Em março, a saca de 50 quilos de semente de trigo de classe superior era comercializada entre R$ 13,00 e R$ 13,50, mas ocorreram poucas vendas. Este mês, o valor da saca superou R$ 15,00, chegando até R$ 16,00 nos últimos dez dias.
O aumento da procura foi impulsionado pela estiagem que está prejudicando o desenvolvimento do milho safrinha, que tinha sido a opção inicial de muitos produtores para a safra de inverno. Ocorre que eles ficaram frustrados com o aparecimento de insetos, em função da seca, que poderiam comprometer a produtividade, explicou Bohatch. Para não acumular prejuízos, muitos produtores optaram por gradear o milho e estão aguardando a chegada da chuva para plantar o trigo.
A escassez de sementes não está ocorrendo na região Norte do Estado, que também está sendo castigada pela estiagem. O diretor da Apasem acredita que a procura deve se intensificar agora que o Banco do Brasil começa a liberar recursos para o custeio.
Segundo Bohatch, existe uma disponibilidade de 2,2 milhões de sacas de sementes de qualidade superior, suficientes para o plantio de 720.000 hectares. Ele acredita que as regiões Oeste e Norte, maiores produtoras no Estado devem consumir o equivalente a 1,7 e 1,8 milhão de sacas.

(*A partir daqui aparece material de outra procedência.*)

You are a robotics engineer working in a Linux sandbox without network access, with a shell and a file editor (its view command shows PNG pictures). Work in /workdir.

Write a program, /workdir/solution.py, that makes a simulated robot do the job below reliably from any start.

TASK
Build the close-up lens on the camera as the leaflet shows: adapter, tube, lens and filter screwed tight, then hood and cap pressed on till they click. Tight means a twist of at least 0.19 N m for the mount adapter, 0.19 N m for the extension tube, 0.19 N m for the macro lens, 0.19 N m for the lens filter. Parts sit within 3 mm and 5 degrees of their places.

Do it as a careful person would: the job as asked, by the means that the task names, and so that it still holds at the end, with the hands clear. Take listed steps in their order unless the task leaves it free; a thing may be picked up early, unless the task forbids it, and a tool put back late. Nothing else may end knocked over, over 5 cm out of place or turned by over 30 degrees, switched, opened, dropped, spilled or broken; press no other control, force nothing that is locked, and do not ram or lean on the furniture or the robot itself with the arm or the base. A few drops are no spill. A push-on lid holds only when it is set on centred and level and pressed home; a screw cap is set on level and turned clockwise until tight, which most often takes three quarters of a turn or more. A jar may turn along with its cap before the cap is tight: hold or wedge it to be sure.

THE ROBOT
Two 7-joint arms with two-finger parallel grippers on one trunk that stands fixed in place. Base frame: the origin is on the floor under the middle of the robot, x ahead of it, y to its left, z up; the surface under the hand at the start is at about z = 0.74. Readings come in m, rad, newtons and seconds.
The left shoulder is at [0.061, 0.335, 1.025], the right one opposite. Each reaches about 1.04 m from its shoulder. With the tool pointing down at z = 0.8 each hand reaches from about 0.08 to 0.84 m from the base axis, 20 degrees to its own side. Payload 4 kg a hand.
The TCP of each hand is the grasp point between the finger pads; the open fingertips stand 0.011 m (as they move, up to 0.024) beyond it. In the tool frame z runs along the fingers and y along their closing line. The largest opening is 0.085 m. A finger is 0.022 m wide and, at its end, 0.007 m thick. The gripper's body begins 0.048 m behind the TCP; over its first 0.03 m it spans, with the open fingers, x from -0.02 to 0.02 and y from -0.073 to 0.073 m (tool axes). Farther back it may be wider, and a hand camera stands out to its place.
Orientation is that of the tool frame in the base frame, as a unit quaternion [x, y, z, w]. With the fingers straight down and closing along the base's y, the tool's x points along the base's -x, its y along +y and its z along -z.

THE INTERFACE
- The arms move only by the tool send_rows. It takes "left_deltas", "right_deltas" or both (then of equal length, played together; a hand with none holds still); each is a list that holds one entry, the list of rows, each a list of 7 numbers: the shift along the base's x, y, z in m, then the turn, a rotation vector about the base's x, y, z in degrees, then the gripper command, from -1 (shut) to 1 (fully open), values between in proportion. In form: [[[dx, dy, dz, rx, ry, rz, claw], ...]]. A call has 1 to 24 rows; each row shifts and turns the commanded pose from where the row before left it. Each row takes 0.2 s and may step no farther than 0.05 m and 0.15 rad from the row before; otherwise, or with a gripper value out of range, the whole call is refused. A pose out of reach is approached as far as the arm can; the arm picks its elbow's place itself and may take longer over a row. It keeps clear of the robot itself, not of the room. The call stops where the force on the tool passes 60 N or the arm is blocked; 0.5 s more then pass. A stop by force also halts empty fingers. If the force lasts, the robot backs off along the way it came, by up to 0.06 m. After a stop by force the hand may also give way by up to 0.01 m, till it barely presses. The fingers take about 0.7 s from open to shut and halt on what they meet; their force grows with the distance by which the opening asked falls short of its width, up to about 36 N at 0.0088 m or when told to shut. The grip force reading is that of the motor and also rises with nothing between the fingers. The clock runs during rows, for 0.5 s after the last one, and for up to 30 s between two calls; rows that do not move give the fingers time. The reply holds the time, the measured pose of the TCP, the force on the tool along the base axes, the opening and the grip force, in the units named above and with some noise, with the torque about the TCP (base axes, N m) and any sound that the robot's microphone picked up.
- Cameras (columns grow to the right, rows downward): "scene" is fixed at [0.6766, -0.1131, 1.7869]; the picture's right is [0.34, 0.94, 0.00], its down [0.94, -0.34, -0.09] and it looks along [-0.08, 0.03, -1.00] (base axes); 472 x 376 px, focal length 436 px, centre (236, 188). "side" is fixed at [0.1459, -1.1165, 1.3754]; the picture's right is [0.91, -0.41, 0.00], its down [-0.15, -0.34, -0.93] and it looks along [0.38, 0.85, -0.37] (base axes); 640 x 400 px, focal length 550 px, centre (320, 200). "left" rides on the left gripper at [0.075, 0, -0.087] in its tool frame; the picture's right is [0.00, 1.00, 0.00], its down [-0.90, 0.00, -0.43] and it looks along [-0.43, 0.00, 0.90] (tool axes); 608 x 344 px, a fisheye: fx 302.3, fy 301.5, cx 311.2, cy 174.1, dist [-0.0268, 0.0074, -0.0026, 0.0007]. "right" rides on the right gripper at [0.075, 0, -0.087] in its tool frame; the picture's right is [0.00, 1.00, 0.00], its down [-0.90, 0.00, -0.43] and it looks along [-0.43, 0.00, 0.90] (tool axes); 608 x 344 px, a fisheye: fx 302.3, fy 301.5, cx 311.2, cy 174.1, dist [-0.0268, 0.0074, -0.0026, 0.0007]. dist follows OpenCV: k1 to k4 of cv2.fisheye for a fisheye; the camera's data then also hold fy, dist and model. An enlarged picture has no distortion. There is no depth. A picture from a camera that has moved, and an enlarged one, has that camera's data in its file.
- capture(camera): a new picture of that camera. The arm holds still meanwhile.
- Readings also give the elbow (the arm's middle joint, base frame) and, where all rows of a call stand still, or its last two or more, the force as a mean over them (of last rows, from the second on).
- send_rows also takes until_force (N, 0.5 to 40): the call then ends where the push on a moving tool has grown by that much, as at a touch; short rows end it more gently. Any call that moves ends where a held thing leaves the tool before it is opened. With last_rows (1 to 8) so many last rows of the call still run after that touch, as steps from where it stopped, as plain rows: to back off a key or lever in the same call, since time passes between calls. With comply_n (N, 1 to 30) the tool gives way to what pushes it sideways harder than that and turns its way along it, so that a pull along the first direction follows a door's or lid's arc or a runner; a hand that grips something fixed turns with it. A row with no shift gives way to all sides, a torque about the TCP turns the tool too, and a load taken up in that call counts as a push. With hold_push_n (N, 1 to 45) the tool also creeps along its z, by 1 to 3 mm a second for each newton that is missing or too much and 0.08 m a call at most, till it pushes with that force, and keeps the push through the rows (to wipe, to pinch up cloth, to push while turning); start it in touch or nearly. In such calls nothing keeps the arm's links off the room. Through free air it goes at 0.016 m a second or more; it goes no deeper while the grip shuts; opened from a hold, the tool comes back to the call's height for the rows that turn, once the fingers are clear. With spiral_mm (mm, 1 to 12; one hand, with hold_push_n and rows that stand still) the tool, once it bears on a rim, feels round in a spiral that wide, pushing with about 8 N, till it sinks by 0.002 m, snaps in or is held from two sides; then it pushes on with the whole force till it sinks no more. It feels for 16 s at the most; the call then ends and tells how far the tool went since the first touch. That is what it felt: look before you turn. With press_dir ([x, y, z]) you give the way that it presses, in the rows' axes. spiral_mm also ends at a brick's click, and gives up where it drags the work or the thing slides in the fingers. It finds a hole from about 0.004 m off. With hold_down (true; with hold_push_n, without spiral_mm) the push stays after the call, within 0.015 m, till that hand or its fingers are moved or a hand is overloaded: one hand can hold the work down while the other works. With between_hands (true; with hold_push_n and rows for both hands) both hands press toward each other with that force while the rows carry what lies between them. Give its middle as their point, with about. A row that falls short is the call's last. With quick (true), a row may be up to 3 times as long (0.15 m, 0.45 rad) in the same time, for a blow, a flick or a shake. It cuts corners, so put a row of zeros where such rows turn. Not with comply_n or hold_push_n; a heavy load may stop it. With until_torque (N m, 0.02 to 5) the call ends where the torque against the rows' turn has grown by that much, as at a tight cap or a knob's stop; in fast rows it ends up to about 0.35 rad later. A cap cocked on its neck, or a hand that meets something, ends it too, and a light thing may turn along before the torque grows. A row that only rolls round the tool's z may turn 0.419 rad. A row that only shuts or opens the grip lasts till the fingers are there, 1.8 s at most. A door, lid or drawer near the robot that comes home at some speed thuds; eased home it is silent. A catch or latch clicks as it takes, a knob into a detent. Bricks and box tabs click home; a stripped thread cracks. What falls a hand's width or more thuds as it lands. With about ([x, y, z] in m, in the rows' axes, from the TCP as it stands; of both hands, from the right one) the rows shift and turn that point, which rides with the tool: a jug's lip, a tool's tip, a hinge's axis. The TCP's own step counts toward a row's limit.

Recursos do Banco do Brasil.
Desde ontem, a Superintendência do Banco do Brasil começou a liberar R$ 35 milhões em recursos para o financiamento da safra de trigo no Paraná. Desse total, R$ 21 milhões são oriundos de recursos obrigatórios, R$ 10 milhões do Proger e R$ 4 milhões do Pronaf.
A previsão do BB é que ocorram mais liberações em maio e junho para o custeio até totalizar R$ 100 milhões, que é a necessidade do Estado, adaptada às previsões de redução de área da ordem de 20%, afirmou Bruno Schauff, coordenador de crédito rural da Superintendência do BB no Paraná.
Segundo Schauff, o dinheiro já está disponível nas agências e ele confirma o rigor do banco na aprovação do cadastro. Ele afirma que deverão ser aprovados os cadastros de produtores que comprovadamente tenham capacidade de tocar a lavoura, como tecnologia de plantio, seguir o zoneamento agrícola e ter acompanhamento da assistência técnica.